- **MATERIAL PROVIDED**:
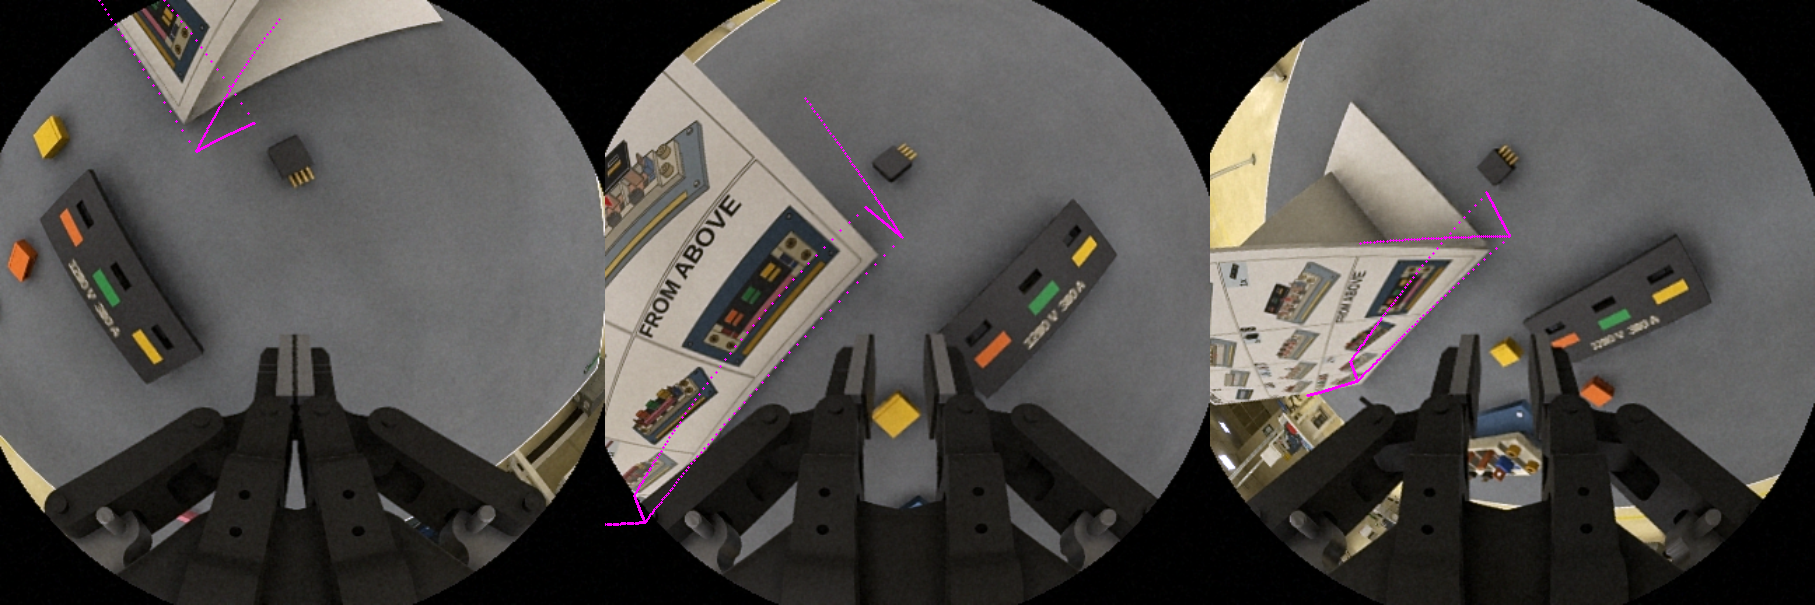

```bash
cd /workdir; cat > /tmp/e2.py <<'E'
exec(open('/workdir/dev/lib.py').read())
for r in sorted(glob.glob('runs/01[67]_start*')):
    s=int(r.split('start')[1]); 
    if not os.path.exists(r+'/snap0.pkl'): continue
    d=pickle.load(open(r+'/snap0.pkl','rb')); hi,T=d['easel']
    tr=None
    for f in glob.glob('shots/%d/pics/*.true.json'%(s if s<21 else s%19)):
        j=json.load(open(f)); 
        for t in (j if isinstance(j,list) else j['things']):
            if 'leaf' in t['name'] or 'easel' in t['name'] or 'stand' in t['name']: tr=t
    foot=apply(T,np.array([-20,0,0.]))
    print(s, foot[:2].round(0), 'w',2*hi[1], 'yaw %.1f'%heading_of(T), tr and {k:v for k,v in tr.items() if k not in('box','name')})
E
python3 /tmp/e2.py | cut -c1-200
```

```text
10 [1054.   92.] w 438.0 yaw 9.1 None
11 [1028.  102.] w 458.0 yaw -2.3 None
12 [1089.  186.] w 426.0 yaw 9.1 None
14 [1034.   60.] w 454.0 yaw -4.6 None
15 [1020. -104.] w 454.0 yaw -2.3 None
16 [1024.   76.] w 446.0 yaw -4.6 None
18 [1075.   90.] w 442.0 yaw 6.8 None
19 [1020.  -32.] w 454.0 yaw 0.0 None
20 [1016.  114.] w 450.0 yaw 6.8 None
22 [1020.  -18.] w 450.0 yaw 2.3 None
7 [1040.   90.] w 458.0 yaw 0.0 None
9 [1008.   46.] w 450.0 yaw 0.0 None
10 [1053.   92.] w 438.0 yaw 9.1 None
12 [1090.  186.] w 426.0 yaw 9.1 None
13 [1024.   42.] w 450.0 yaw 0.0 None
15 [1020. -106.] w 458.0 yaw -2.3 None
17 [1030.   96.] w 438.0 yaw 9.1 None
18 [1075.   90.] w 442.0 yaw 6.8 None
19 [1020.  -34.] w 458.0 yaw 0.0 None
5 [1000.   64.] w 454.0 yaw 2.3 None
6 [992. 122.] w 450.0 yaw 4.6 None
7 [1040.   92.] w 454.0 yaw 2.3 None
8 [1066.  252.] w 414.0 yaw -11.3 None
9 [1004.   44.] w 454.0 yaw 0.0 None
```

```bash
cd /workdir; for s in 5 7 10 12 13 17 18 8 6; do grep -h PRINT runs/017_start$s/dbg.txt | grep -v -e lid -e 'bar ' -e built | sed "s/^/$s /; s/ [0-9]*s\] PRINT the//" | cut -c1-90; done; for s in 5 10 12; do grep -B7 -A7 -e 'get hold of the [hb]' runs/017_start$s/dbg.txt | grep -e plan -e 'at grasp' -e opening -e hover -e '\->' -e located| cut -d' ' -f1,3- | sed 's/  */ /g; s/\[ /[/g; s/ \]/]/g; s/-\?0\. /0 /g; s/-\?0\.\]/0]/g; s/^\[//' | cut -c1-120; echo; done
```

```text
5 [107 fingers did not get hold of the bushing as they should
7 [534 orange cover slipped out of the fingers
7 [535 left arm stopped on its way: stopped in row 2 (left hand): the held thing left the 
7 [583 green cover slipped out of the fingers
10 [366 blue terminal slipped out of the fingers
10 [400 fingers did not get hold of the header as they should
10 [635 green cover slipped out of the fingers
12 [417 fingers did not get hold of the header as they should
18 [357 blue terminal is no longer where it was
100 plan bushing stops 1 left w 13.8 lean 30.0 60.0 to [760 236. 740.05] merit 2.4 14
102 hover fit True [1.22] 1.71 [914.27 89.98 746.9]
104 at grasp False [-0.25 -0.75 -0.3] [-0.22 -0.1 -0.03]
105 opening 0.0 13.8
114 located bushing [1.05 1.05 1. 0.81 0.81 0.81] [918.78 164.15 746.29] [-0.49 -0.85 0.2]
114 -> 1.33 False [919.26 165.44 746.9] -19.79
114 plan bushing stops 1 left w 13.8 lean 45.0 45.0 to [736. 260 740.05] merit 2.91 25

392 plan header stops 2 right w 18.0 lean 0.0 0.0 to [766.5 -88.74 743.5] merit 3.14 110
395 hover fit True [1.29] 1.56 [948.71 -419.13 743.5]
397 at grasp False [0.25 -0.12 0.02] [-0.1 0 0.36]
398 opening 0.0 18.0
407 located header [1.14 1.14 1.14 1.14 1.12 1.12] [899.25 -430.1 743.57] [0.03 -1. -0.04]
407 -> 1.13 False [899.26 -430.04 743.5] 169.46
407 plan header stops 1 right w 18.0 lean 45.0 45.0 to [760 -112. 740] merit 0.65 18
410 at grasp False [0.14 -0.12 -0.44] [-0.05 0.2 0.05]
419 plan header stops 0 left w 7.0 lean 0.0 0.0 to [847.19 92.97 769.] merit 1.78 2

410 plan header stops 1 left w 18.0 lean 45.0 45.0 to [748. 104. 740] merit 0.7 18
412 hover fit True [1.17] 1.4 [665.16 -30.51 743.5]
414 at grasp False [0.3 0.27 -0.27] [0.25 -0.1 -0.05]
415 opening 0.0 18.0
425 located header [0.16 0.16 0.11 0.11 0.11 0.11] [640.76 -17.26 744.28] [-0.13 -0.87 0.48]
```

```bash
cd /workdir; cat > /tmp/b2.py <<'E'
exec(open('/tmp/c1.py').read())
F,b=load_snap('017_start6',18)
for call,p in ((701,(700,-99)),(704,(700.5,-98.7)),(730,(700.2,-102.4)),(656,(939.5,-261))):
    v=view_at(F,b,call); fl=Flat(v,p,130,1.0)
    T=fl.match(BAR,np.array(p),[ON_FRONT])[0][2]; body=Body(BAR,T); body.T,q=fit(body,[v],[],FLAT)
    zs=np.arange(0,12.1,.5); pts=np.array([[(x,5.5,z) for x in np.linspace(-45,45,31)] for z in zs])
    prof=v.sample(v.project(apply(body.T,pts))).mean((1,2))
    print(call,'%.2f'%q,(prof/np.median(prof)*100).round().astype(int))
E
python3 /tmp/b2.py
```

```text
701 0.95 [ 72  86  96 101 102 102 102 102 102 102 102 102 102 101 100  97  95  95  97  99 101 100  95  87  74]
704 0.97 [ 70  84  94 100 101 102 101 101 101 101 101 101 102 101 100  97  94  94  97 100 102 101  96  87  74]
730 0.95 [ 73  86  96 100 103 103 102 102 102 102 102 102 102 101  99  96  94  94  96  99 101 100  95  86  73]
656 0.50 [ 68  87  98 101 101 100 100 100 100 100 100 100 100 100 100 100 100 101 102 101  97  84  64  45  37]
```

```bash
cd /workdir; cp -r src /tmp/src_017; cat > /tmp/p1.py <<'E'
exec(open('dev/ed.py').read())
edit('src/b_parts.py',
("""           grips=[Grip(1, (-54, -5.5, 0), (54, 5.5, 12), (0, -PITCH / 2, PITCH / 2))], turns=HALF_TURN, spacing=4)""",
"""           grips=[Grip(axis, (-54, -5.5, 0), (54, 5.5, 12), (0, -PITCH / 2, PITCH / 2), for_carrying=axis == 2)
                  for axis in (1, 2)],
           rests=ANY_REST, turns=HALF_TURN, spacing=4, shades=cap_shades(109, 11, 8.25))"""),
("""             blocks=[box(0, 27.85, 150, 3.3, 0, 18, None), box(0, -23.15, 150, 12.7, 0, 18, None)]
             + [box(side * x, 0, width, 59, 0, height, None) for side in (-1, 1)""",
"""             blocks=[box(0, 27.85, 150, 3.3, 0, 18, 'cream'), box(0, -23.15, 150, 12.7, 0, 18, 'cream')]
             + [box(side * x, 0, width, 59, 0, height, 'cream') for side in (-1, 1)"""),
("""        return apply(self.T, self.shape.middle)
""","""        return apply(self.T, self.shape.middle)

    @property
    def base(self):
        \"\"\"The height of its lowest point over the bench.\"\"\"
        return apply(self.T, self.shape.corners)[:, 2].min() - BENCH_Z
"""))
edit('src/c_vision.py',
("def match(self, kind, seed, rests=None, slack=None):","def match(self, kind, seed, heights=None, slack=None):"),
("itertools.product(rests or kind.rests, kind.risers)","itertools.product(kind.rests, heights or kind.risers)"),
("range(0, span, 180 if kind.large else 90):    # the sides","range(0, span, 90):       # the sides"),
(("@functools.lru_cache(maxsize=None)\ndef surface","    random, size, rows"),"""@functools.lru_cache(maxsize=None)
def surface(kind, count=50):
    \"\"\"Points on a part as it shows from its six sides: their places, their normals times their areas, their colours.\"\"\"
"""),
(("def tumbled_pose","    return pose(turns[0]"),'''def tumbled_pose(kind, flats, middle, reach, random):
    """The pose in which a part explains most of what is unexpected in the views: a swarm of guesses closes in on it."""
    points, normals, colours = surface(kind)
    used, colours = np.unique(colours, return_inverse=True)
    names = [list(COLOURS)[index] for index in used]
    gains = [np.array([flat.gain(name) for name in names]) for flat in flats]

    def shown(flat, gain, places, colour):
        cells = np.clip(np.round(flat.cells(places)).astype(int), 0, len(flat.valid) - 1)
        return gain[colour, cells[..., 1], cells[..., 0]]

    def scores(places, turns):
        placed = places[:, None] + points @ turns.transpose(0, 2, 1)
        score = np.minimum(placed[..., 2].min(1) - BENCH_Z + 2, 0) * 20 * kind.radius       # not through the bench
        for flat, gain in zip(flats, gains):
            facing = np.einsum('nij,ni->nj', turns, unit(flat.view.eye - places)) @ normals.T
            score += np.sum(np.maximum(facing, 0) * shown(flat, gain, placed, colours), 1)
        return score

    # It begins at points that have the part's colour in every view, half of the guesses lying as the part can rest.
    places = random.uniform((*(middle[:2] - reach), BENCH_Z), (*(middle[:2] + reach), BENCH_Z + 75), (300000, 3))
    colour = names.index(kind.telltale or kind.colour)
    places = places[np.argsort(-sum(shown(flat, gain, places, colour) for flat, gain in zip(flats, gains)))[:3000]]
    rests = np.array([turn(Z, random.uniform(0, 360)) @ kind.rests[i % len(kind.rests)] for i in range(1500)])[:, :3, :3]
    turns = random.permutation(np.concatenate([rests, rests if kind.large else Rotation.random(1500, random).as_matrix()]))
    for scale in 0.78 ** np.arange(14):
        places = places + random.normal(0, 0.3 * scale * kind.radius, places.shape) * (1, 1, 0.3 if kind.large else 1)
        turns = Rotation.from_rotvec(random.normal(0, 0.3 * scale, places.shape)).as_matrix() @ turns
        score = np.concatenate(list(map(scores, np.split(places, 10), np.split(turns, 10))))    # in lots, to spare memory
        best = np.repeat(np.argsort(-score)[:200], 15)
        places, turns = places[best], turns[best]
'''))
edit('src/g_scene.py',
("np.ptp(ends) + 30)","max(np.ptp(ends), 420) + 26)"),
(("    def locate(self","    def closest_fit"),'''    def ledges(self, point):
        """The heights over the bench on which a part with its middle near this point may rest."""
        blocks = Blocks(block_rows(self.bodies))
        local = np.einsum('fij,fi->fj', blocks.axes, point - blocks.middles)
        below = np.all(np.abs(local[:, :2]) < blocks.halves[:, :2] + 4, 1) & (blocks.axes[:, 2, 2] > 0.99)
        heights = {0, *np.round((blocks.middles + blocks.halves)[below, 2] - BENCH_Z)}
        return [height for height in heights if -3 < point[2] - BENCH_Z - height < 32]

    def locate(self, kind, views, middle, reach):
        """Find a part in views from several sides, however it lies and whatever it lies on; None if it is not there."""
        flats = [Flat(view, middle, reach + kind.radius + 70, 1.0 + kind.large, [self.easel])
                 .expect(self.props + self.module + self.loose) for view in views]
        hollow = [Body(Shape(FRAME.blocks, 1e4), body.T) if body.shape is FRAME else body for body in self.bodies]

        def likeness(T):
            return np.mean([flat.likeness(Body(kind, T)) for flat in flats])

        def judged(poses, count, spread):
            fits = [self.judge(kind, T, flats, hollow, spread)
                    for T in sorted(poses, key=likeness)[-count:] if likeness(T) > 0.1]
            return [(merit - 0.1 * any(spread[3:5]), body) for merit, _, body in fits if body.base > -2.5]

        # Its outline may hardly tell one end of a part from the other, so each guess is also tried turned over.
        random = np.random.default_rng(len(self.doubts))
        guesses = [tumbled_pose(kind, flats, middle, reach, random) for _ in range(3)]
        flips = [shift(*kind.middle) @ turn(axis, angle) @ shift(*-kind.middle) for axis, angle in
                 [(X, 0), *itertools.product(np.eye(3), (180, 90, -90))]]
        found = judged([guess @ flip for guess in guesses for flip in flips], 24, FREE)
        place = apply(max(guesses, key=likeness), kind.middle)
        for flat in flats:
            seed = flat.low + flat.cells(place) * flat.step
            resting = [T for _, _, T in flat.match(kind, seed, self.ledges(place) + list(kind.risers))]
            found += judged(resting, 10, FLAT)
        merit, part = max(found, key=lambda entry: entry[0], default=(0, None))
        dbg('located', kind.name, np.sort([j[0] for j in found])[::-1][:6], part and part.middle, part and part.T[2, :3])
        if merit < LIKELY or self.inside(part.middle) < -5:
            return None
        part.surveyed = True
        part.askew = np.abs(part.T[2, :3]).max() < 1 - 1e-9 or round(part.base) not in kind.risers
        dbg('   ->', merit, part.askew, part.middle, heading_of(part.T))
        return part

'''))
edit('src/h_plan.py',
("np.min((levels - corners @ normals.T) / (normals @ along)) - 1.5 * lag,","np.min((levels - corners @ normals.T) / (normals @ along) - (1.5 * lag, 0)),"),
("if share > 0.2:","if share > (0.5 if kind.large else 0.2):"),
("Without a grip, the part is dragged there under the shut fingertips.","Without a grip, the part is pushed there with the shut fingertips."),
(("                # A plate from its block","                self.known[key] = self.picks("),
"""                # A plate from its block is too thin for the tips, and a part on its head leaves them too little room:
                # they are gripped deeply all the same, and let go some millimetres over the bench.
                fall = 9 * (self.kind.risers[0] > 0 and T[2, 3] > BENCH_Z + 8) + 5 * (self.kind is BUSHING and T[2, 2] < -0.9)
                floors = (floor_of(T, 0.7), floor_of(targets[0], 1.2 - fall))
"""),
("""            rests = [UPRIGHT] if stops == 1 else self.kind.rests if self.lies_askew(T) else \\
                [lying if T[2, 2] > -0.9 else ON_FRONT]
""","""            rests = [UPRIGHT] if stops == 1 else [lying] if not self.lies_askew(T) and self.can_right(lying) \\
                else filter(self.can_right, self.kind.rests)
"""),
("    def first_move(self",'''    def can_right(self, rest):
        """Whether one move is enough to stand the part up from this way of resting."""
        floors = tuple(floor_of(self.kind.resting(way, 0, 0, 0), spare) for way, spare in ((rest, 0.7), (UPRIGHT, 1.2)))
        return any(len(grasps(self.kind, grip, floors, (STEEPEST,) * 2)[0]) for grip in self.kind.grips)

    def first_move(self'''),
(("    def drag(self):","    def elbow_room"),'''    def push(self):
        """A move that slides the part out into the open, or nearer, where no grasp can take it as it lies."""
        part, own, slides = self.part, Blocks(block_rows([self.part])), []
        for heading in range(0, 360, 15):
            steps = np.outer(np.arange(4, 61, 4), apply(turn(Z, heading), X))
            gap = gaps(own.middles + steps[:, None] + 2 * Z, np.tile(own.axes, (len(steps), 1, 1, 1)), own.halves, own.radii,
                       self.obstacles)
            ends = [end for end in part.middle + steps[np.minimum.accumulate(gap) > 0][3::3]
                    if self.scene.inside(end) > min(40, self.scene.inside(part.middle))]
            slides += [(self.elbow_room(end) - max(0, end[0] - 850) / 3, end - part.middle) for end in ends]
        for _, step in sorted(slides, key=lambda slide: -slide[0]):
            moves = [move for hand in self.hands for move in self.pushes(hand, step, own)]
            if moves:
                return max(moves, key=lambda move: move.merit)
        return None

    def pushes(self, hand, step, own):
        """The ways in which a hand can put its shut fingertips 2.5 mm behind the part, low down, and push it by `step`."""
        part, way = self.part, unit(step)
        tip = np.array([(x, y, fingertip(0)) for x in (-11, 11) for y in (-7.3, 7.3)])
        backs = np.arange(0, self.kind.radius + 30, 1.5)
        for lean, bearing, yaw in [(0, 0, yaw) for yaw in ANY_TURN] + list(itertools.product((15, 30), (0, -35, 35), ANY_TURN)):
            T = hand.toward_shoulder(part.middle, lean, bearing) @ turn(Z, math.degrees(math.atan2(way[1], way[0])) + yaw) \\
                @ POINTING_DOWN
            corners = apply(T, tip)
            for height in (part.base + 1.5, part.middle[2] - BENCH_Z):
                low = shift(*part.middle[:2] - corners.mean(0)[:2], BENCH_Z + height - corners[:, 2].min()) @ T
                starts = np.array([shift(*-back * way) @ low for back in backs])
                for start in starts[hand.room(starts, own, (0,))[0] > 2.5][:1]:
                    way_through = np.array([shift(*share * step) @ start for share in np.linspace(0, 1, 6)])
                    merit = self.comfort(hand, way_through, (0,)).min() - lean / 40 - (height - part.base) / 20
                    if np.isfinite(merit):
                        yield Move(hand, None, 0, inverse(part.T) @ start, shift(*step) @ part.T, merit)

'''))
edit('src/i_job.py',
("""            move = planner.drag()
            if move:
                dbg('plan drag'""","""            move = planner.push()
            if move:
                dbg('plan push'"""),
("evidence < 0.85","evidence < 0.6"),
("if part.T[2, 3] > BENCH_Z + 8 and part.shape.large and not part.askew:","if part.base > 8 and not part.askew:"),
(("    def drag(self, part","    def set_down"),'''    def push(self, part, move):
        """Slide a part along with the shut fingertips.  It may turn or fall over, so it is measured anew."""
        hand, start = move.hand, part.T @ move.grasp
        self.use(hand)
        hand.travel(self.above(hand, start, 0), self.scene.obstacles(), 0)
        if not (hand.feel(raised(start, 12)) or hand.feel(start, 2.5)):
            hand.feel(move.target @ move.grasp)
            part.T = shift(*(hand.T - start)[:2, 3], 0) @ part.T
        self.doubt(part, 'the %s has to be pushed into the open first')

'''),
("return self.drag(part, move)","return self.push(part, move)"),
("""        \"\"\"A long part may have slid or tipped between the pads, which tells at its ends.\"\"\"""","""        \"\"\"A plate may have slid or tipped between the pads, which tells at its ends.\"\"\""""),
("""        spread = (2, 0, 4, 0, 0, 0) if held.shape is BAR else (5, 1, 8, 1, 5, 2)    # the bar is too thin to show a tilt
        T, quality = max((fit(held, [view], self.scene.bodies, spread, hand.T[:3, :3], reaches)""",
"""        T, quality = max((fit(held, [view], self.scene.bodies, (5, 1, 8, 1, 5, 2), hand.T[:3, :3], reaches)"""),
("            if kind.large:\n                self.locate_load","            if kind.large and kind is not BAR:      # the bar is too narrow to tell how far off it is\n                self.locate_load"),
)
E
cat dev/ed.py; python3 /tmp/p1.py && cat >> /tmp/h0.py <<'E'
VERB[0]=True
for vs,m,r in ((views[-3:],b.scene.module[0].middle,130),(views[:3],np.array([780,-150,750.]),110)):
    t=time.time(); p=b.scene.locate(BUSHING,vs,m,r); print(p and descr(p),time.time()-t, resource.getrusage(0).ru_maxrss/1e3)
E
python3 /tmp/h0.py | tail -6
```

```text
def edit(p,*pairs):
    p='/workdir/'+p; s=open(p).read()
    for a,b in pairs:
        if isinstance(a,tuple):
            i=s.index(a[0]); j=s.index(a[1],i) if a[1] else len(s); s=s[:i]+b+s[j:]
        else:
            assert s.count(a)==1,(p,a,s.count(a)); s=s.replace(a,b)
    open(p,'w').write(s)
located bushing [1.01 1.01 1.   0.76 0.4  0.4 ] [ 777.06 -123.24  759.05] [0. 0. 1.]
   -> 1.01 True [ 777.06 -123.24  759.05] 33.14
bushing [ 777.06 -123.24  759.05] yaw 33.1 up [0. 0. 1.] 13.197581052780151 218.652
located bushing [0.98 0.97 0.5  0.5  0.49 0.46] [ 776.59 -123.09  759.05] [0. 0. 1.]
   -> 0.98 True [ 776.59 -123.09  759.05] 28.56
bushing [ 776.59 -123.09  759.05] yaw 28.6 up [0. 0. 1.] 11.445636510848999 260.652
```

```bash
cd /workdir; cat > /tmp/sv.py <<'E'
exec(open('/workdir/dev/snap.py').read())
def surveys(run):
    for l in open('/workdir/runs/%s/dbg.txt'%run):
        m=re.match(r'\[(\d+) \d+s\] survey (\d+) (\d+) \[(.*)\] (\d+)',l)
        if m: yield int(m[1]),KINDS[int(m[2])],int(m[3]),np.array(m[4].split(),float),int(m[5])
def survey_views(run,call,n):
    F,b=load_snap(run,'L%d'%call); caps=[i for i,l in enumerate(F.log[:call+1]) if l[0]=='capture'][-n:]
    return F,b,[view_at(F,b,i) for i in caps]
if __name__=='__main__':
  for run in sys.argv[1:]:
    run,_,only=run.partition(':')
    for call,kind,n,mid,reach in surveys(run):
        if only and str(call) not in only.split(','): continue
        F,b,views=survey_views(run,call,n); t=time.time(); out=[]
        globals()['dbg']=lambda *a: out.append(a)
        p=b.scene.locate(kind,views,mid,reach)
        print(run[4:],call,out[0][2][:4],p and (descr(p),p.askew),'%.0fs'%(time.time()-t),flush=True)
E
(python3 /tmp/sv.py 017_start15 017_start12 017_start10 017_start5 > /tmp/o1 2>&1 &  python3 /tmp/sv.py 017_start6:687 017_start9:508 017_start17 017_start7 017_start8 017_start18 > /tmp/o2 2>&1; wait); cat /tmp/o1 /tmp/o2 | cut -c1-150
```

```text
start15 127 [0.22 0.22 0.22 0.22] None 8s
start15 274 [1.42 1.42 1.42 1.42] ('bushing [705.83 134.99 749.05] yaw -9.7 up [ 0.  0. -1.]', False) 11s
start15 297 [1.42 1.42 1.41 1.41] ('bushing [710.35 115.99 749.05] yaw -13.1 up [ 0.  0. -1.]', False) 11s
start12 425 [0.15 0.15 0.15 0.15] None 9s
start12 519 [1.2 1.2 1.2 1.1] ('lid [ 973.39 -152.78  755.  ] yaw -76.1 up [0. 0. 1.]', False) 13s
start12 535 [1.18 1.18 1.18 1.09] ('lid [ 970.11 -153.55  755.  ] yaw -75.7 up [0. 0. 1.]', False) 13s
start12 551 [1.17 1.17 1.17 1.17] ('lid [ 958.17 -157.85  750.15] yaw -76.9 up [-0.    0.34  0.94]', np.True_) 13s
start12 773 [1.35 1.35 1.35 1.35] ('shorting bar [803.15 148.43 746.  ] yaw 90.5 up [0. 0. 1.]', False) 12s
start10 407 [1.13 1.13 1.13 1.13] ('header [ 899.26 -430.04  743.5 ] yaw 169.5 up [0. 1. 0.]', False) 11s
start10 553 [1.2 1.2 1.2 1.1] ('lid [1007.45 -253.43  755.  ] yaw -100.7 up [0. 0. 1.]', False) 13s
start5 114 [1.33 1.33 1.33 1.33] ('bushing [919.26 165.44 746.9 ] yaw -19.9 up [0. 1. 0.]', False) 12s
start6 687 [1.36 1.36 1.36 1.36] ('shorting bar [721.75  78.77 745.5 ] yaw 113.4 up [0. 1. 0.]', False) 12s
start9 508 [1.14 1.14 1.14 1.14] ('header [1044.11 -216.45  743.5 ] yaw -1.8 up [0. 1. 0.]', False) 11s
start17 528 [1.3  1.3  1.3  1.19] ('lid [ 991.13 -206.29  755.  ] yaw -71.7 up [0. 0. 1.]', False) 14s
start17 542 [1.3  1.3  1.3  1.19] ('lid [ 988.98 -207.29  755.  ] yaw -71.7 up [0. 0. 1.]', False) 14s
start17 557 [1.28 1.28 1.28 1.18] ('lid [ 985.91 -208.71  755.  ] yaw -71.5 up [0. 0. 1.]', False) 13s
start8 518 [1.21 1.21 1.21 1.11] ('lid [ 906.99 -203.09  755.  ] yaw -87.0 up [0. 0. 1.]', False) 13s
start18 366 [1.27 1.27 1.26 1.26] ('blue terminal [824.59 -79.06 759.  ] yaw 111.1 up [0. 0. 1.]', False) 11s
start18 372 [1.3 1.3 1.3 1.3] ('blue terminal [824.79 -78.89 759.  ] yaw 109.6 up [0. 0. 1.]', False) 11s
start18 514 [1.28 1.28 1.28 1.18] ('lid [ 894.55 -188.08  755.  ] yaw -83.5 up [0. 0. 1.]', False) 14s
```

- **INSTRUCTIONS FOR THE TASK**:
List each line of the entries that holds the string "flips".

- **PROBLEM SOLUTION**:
        flips = [shift(*kind.middle) @ turn(axis, angle) @ shift(*-kind.middle) for axis, angle in
        found = judged([guess @ flip for guess in guesses for flip in flips], 24, FREE)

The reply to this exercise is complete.